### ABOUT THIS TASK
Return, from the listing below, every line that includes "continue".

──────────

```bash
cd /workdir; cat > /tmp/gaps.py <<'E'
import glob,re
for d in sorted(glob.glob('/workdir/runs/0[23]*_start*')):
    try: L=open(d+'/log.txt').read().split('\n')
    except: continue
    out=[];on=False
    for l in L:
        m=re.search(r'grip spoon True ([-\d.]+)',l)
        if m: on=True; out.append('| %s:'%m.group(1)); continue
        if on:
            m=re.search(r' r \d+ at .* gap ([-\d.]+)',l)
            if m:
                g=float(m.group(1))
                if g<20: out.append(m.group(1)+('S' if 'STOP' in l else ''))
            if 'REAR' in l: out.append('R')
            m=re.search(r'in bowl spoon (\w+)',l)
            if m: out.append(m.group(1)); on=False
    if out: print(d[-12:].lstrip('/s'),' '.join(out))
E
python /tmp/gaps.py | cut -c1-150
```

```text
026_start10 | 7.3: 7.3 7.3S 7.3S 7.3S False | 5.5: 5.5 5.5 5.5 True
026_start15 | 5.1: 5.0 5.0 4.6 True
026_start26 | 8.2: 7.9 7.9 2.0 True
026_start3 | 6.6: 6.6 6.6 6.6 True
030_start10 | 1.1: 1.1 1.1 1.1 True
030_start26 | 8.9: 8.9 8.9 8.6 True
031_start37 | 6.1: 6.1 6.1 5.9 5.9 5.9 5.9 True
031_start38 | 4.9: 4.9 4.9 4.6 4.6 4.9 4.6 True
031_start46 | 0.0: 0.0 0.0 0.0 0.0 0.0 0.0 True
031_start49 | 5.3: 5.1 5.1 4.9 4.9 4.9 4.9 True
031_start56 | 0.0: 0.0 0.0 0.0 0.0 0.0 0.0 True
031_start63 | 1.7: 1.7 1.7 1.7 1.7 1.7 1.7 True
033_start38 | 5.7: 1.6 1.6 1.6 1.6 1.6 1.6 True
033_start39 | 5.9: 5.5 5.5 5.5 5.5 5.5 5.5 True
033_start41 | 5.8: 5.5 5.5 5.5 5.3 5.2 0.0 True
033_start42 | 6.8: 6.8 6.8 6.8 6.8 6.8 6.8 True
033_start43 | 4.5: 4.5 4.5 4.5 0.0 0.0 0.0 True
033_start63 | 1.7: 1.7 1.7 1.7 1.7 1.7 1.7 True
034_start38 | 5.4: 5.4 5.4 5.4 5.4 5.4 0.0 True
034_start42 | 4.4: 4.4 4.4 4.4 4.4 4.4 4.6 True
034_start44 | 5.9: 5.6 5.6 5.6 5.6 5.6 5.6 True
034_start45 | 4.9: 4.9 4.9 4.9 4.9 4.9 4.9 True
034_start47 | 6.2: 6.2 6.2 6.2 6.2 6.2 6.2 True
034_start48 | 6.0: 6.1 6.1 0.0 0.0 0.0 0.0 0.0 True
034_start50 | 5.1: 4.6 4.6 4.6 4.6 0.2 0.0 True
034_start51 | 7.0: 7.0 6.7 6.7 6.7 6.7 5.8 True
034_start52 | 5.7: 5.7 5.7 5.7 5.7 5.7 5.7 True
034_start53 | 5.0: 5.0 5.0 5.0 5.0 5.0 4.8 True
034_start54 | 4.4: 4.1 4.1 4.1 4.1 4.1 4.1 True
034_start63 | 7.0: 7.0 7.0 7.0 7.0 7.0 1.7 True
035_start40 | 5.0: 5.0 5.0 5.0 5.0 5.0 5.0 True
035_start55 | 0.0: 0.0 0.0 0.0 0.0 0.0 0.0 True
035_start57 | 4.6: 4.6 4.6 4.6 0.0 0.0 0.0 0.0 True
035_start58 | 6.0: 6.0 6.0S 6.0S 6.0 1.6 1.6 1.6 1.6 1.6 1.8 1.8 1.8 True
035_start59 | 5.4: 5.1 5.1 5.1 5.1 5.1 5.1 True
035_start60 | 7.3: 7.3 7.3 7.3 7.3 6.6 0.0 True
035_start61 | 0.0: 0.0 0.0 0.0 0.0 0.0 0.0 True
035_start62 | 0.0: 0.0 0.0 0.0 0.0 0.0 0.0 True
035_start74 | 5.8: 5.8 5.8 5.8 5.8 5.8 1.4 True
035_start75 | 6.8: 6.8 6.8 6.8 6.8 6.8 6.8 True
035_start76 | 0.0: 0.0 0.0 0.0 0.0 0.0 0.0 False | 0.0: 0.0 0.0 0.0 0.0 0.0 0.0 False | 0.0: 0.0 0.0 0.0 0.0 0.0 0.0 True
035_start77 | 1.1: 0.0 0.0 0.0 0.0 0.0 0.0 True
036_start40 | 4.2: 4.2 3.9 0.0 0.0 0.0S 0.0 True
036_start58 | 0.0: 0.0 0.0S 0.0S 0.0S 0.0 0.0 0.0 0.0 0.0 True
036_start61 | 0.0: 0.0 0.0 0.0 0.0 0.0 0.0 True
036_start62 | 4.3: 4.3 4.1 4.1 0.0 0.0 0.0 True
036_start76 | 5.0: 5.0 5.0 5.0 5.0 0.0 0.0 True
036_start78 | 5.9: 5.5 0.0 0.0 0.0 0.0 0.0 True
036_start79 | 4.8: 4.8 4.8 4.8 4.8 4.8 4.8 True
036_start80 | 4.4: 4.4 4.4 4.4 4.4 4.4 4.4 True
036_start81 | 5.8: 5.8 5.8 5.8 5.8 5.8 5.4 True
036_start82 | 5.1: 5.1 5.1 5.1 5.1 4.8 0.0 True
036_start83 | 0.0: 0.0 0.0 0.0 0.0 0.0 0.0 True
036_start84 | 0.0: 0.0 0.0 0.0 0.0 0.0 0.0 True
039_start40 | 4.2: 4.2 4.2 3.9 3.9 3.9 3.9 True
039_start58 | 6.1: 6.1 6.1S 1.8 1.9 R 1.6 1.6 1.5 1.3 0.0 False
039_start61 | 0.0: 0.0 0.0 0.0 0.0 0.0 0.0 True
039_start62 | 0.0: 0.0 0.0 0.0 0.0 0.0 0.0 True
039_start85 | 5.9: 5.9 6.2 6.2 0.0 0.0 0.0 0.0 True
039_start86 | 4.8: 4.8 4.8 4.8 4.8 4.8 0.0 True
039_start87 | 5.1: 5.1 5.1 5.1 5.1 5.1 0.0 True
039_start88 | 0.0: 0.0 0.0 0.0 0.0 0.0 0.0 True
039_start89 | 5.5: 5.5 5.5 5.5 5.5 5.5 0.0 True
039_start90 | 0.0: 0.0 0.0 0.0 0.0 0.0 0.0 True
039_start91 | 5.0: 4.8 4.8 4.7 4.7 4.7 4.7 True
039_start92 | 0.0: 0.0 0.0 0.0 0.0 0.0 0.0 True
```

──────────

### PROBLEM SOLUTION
    except: continue
        if m: on=True; out.append('| %s:'%m.group(1)); continue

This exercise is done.